One of the useful things to keep in mind here is that the digit sum of $n^2$ in base $b$ is congruent to $n^2$ modulo $b-1$. (Being a perfect square is nothing special here.) In base $10$, we know this as the divisibility rule by $9$, but it generalizes to all bases. So if the digit sum of $n^2$ in base $b$ is equal to $n$, then we have $$n^2 \equiv n \pmod {b-1}.$$

This is not an if-and-only-if condition in general. It becomes one in a special case:

Lemma. If $n<b$ and $n^2 \equiv n \pmod{b-1}$, then the sum of digits of $n^2$ is $n$.

Proof. In this case, $n^2 < b^2$, so $n^2$ is a two-digit number in base $b$. The sum of digits of $n^2$ in that case is at most $2(b-1)$, and it's congruent to $n$ modulo $b-1$. Therefore there are only two things that the sum of digits of $n^2$ can be: $n$, or $n+b-1$. Now we must rule out $n+b-1$.

The sum of digits of $n^2$ in the two-digit case is $n^2 - (b-1)\lfloor \frac{n^2}{b}\rfloor \le n^2 - (b-1) \cdot \frac{n^2-b-1}{b} = \frac{n^2 + (b-1)^2}{b}.$ So for the sum of digits to be $n+b-1$, we'd need $n+b-1 \le \frac{n^2 + (b-1)^2}{b}$, which simplifies to $nb \le n^2-b$. However, in fact, $nb > n^2$ because $n < b$ by assumption. Therefore the sum of digits can only be $n$. $\square$


This explains why we have a rich collection of solutions when $b = p_1 p_2 \cdots p_k + 1$ for primes $p_1, p_2, \dots, p_k$. In such a case, we have $2^k$ solutions $n^2$ with $n<b$ due to the lemma above.

To find them, note that $n^2\equiv n \pmod {p_i}$ has two solutions: $n \equiv 0 \pmod{p_i}$ or $n \equiv 1 \pmod{p_i}$. There are $2^k$ ways to to mix and match these options for $i=1, 2,\dots, k$, and then we can combine them into a solution modulo $b-1 = p_1 p_2 \cdots p_k$ by the Chinese remainder theorem. (Two of them are $n=0$ and $n=1$, which we may decide to ignore; however, $n=0$ also gives us $n=b-1$, which is always a solution.)

We're likely to get some other solutions as well.
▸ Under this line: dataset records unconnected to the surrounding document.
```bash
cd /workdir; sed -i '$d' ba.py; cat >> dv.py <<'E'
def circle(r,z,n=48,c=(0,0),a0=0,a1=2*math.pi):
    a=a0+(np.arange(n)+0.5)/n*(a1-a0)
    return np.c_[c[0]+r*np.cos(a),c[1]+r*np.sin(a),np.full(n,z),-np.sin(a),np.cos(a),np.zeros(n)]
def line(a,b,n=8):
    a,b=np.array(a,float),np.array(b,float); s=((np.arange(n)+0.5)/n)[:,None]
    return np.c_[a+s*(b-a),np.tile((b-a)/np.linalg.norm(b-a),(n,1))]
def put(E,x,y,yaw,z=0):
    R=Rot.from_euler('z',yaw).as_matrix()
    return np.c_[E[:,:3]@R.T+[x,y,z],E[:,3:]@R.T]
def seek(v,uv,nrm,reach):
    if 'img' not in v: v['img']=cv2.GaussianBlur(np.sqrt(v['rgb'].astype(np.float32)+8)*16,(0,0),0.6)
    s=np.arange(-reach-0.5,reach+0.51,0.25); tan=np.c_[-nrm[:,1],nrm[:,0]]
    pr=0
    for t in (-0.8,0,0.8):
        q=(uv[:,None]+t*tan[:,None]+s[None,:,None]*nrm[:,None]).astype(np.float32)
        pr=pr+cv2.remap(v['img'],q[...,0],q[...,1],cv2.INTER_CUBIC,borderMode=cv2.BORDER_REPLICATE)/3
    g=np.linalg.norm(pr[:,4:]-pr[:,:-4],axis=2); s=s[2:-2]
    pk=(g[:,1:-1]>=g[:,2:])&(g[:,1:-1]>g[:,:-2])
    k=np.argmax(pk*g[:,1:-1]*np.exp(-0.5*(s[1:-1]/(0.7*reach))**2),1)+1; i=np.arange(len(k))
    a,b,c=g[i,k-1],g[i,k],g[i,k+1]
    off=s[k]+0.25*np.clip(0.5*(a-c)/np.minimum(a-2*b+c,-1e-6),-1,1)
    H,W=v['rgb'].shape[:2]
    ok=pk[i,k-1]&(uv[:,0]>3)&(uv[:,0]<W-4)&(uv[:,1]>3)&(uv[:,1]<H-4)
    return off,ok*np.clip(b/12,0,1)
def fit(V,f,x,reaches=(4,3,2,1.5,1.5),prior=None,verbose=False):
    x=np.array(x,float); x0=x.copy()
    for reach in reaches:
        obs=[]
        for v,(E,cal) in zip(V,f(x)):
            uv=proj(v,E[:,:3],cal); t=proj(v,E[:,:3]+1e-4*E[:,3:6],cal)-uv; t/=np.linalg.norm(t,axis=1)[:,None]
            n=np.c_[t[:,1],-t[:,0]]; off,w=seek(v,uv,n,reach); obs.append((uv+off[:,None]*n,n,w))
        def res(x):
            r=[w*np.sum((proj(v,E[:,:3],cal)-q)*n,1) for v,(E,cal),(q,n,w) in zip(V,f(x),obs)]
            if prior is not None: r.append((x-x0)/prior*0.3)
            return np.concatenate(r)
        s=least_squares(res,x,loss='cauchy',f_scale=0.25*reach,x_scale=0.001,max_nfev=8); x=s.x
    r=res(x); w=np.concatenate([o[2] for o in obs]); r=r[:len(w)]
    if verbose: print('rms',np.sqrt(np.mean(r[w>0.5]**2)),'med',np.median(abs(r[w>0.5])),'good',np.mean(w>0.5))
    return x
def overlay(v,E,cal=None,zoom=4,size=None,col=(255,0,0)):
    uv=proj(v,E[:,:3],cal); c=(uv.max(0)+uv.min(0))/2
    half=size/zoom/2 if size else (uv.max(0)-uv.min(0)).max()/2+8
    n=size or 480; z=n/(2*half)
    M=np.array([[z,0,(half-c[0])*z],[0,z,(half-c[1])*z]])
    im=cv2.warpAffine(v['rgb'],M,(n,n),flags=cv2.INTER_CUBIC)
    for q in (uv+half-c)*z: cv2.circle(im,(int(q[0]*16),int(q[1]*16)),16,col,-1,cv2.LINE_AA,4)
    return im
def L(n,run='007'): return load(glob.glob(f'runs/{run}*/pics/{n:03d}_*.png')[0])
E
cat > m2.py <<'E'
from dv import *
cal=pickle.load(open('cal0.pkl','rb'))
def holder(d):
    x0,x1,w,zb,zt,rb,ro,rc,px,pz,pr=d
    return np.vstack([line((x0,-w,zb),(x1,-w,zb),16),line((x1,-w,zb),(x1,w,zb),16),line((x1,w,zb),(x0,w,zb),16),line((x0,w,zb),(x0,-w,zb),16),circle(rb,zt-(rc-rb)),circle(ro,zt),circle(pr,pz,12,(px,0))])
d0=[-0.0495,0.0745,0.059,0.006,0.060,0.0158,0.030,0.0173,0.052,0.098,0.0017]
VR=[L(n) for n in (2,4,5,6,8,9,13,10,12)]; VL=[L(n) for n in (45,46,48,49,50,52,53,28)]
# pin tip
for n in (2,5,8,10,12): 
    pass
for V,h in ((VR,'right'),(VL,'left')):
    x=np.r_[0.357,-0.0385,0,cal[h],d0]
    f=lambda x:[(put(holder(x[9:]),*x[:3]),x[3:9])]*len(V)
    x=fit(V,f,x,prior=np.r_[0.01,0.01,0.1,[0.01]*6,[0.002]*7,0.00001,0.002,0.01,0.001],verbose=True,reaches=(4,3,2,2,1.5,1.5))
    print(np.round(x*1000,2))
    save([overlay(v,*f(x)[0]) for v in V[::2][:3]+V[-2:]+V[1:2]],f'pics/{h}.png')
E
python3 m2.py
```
For example, when $b=7 = 2\cdot 3+1$, we get the solutions $1^2, 3^2, 4^2, 6^2$ in this way: the digits of $1^2=1=1_7$, $3^2=3=12_7$, $4^4=16=22_7$, and $6^2=36=51_7$ sum to $1, 3, 4, 6$ respectively. There are also two more solutions, $9^2$ and $12^2$, which appear for other reasons.

However, the other solutions can't be too frequent. In general, the sum of digits of $n^2$ is at most $(b-1)(1 + \log_b n^2)$, which is eventually guaranteed to be smaller than $n$. Working with this inequality for a bit, we can deduce: first, that for large $b$, $n^2$ has at most three base-$b$ digits; second, that for large enough $b$, $n < 2b$. (Better bounds exist.) Also, we still have to satisfy $n^2 \equiv n \pmod{b-1}$ for $n\ge b$, even if it's no longer a sufficient condition. So while there are at least $2^k$ solutions, there are fewer than $2^{k+1}$, and probably significantly fewer.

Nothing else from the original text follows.